The philosophy of a therapeutic community is central to the Sanctuary Model . The Sanctuary Model challenges organizations to reexamine their basic assumptions concerning the extent to which social service environments promote safety and nonviolence across physical, psychological, social, and moral domains. As such, the intervention is aimed both at strengthening the therapeutic community environment and at empowering people to influence their own lives and communities in positive ways. The core values of a therapeutic community are: the community itself is the most influential factor on treatment; clients are responsible for much of their own treatment; the operation and management of the community should be more democratic than authoritarian; and clients can facilitate each others’ treatment.

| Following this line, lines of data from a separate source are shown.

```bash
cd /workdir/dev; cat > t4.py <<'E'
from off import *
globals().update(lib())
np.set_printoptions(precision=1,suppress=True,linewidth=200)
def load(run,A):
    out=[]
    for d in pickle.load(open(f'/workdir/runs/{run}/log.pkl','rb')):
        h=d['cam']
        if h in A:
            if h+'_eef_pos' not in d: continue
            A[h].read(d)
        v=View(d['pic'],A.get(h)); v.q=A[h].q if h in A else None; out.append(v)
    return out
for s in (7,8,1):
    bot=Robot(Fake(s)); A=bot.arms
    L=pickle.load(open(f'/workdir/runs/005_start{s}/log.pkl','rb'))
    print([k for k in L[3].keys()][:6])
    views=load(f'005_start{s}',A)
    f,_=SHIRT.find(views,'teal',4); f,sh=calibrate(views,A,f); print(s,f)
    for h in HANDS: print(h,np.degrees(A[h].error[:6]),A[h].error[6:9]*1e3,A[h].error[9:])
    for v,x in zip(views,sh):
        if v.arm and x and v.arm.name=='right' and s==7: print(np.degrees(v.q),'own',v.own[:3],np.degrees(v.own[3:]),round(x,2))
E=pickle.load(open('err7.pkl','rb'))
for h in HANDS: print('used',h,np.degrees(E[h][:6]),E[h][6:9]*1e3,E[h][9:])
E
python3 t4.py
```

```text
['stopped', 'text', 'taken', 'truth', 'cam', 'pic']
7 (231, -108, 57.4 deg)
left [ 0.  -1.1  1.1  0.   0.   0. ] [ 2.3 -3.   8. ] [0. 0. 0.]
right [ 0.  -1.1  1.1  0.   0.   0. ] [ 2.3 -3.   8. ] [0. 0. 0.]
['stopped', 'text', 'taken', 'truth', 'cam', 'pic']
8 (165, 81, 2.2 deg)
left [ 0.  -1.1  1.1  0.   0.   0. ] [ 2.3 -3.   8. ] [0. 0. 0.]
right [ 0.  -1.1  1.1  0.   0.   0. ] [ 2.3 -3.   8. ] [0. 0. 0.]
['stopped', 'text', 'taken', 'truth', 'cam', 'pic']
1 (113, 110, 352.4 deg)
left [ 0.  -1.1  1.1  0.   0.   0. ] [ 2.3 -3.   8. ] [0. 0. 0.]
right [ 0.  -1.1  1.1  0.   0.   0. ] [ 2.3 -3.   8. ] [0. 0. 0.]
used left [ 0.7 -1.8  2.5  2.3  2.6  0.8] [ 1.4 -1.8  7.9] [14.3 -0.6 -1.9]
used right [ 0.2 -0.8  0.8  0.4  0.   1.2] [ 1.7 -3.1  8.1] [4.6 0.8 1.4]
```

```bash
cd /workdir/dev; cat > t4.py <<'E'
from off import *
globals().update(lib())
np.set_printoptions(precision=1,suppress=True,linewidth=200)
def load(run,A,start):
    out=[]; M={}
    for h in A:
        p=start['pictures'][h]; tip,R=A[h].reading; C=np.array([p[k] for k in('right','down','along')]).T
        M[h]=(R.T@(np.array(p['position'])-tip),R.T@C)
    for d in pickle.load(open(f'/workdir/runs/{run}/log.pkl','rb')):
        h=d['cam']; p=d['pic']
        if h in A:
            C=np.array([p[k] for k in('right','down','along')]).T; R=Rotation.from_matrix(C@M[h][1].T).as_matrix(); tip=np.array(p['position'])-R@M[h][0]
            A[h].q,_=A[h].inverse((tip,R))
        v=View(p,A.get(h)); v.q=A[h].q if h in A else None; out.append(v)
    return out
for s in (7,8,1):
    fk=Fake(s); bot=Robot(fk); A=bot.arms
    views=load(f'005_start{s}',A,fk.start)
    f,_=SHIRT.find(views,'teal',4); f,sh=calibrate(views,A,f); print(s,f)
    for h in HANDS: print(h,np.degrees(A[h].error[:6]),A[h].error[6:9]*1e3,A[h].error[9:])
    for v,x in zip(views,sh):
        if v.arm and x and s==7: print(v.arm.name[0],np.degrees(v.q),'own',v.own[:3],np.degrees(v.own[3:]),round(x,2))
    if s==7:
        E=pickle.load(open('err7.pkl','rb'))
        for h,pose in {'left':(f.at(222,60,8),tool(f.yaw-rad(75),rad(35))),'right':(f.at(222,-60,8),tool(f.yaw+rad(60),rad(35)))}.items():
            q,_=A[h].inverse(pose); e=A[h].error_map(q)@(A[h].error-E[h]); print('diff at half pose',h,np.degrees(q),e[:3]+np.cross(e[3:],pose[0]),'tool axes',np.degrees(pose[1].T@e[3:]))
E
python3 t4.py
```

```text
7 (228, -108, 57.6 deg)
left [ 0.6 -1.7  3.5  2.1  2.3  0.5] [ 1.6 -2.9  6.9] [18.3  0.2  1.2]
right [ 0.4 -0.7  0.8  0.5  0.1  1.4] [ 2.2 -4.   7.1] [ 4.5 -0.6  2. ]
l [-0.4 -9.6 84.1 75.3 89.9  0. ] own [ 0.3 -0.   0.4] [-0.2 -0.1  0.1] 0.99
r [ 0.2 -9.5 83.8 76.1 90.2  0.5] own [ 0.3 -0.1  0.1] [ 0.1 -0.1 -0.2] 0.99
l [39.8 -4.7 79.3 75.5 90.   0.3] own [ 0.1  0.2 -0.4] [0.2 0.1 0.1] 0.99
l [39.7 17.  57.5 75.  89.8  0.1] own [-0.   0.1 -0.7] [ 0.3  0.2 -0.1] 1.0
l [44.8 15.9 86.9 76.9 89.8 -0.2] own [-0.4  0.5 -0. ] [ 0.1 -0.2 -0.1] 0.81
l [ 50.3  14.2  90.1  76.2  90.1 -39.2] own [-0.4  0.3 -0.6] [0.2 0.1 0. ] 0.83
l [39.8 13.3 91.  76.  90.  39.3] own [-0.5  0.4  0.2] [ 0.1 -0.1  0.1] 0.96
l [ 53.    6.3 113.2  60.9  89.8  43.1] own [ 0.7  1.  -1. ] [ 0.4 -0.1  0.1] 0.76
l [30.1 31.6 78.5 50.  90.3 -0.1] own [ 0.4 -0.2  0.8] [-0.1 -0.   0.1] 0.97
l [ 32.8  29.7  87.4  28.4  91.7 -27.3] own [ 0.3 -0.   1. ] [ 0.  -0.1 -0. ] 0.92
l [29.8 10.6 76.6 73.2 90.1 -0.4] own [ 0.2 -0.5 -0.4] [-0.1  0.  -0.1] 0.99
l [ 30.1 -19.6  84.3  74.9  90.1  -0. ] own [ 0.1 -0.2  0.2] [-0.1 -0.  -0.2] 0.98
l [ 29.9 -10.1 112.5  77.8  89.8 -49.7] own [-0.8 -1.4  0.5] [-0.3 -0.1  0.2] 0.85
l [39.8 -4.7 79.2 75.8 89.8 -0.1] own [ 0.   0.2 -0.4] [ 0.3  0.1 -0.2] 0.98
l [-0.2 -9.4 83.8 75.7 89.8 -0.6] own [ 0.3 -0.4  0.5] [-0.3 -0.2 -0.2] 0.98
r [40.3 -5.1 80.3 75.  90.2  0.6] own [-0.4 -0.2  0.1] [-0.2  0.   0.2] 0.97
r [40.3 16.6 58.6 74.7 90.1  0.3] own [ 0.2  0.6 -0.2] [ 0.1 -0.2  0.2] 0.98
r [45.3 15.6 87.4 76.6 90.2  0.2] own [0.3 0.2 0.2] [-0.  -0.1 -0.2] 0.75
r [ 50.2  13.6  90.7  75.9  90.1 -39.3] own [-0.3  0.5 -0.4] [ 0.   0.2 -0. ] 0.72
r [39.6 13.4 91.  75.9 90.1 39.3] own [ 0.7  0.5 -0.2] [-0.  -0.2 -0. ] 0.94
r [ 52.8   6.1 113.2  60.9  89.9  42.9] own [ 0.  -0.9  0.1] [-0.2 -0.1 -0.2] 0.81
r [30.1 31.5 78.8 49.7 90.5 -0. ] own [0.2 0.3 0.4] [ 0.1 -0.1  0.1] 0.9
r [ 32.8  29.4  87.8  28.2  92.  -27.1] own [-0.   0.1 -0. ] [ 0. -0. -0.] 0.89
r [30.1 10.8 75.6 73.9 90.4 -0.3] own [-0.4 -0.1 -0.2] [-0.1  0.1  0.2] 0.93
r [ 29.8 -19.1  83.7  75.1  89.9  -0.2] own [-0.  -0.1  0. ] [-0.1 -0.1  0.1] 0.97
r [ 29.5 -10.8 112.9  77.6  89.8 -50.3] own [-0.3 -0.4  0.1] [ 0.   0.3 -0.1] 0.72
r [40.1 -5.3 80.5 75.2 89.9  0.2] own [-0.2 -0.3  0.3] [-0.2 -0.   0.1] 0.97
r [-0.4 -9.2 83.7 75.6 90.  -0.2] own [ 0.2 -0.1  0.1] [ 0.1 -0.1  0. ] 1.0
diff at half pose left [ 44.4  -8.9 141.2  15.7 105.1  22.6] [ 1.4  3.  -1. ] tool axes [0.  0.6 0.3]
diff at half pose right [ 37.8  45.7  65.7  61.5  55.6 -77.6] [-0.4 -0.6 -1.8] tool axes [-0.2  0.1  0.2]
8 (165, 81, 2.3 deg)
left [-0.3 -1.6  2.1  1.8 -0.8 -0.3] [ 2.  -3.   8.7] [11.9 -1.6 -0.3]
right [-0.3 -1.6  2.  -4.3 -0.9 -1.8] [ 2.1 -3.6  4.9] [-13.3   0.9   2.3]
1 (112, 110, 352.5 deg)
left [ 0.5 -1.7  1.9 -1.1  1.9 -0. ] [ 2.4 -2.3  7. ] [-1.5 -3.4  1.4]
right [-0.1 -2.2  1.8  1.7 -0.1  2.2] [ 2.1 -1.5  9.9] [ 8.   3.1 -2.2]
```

The Sanctuary Model adds to these values an emphasis on creating a ‘‘living-learning environment’’ which is physically, psychologically, socially, and morally safe for both clients and staff. Establishing and maintaining a therapeutic community in the Sanctuary Model requires an active process of breaking down institutional, societal, professional, and communication barriers that isolate administrators, staff and clients. Simultaneously, the re-building process involves consciously learning new ways to relate as interdependent community members, creating and modeling healthy and supportive relationships between individuals, and developing an atmosphere of hope and non-violence.
A fundamental aim of the Sanctuary Model is to assist all kinds of organizations in the process of becoming trauma-responsive. A trauma-responsive environment deliberately sets about to minimize the risk of making things worse for the individuals or families who have experienced trauma and maximize the possibility of improvement while helping to guarantee safety and even recovery, for the workforce involved in providing services. Leadership training and development, skills for teamwork, cross-collaboration, and system integration all require time and sufficient freedom from immediate stress for the brains and minds of participants to engage in innovative and strategic change. Some of the greatest challenges to organizational change are the ethical problems and moral dilemmas that are rarely addressed in social service and health care environments when demands for productivity clash with patient care, even though those dilemmas powerfully impact the people delivering services as well as the clients receiving services (Bloom & Farragher, 2010; Pope, 2015). Some examples of where the allocation of resources that enables successful culture change includes all child welfare organizations including those involved with foster care; school settings where we know already there are likely to be high levels of ACEs among the children; hospital-based violence intervention programs, substance abuse programs, mental health delivery organizations, and juvenile and adult justice settings of all kinds. It is not sufficient for such organizations and systems to be trauma-informed. They need the resource allocation and leadership that enables them to become trauma-responsive.
Additionally, a trauma-responsive environment would create a dense network of connection with community resources who could provide actual trauma-specific treatment so that true recovery from traumatic experience is possible.
Bloom, S. L. (2016). "Advancing a national cradle-to-grave-to-cradle public health agenda." Journal of Trauma & Dissociation 17(4): 383-396.
Bloom, S. L. and B. Farragher (2010). Destroying sanctuary: The crisis in human service delivery systems. New York, Oxford University Press.
Pope, K. S. (2015). "Steps to strengthen ethics in organizations: Research findings, ethics placebos and what works." Journal of Trauma & Dissociation 16(null): 139-152.